Direkt nach den ersten Seiten, nachdem ich die Lage in Panem verstanden und wusste, in welchen Verhältnissen Snow hier lebt, war ich wieder komplett in diese Welt eingetaucht. Es ist natürlich nicht alles, wie Jahre später, als Katniss Tribut wird, sondern die Folgen des Krieges sind noch deutlich spürbar, aber das Denken und Mentalität des Kapitols war sofort da. Es ist erschreckend zu lesen, wie damals mit den Tributen schon vor den Hungerspielen umgegangen wurde, wie die Leute über sie dachten und generell, wie die Menschen aus dem Kapitol über die Hungerspiele und den Krieg denken. Das alles fand ich sehr interessant und spannend. Grundsätzlich ging die Geschichte schon sehr spannend los und konnte mich fesseln. Alles rund um die Hungerspiele und, wie Snow als Mentor agiert konnte mich begeistern. Doch nach ca zweidrittel des Buches ließ das nach und ich fand, das die Geschichte etwas gezogen hatte. Irgendwie ging das Tempo aber hier verloren und ich hatte nur noch auf das Ende hingefiebert, um zu erfahren, wie Snow zu dem Mann wird, den man aus der Trilogie kennt.
Besonders spannend und interessant fand ich auch den Vergleich von den Hungerspielen früher und heute und, wie sich das alles weiterentwickelt hat und, wie es dazu kam.

Snow ist eine sehr erschreckende Persönlichkeit.

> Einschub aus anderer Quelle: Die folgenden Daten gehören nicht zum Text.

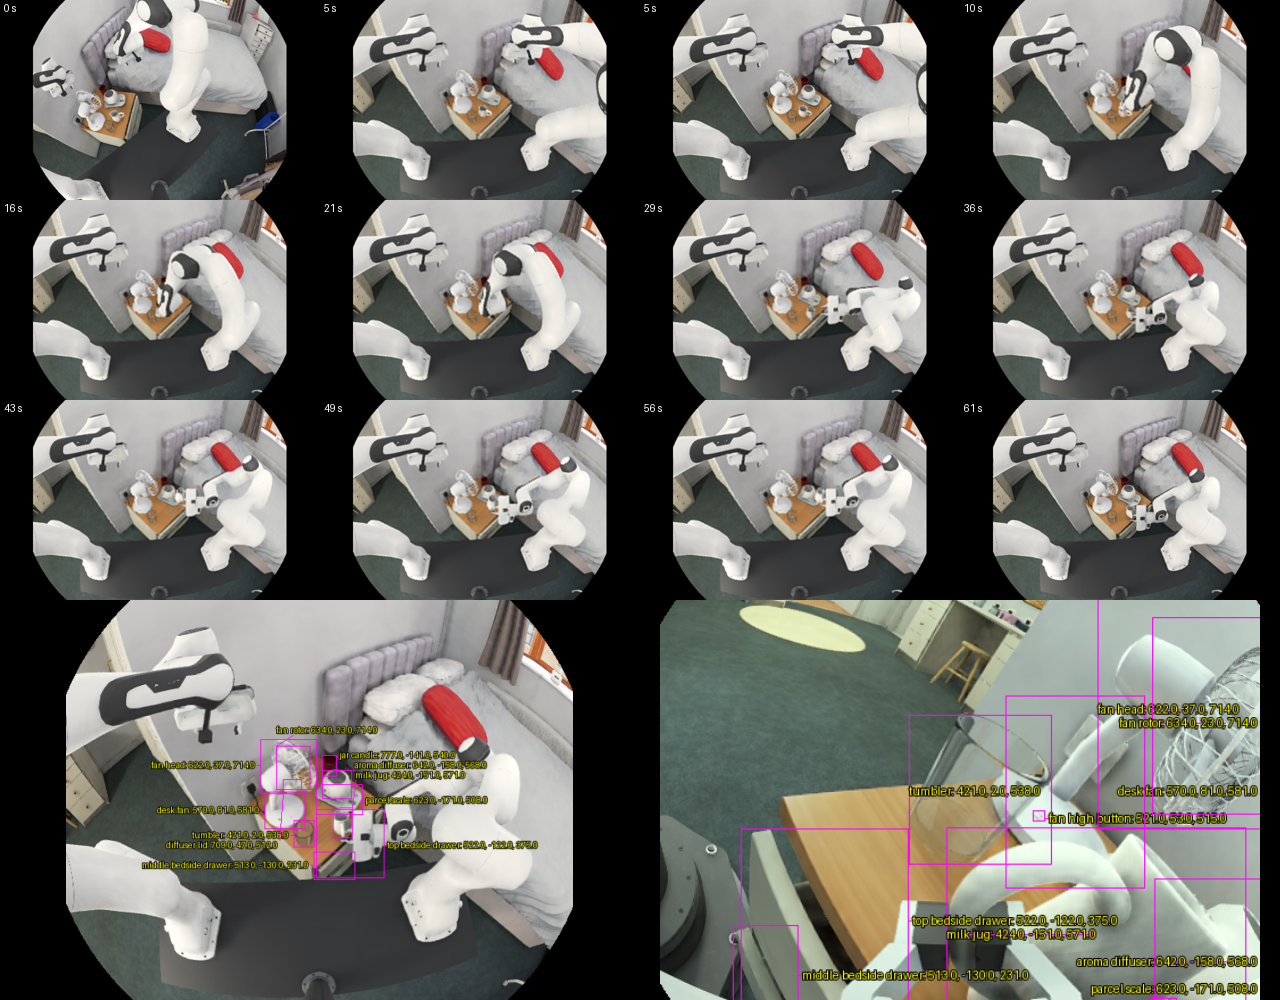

Ich hatte beim Lesen die ganze Zeit den Präsidenten im Kopf und hatte Schwierigkeiten, den 18-jährigen mit ihm in Einklang zu bringen. Alles, was er sagte und dachte habe ich analysiert und mit dem Präsidenten verglichen und schon viele Parallelen festgestellt, was ich sehr spannend fand. Es gab tolle Einblicke in Snows Leben und man lernte ganz neue Facetten von ihm kennen. Er hatte ein ganz anderes Leben, als ich anfangs gedacht hatte.
Lucy Gray ist einfach nur fantastisch. Ich habe sie sofort in mein Herz geschlossen und in ihr auch Parallelen zu Katniss gesehen, was ich natürlich faszinierend fand. Die Harmonie und Dynamik zwischen ihr und Snow hat mir ebenfalls sehr gut gefallen und die Geschichte interessant gemacht.

Der Schreibstil ist einfach und flüssig gehalten, sodass ich gut und schnell voran gekommen bin. Die Atmosphäre, die hier kreiert wurde, hat mir ebenfalls sehr gut gefallen. Sie ähnelte der aus der Trilogie, hatte aber irgendwie noch etwas bedrückenderes und düstereres an sich, was vermutlich an dem kurz zuvor geendeten Krieg lag. Auch die Gefühle und Emotionen kamen hier gut rüber, sodass mich die Geschehnisse auch berühren konnten.

Insgesamt also ein ganz schönes Spin-Off zu der Panem-Reihe, das auch stark anfängt, aber im letzten Drittel etwas nachlässt.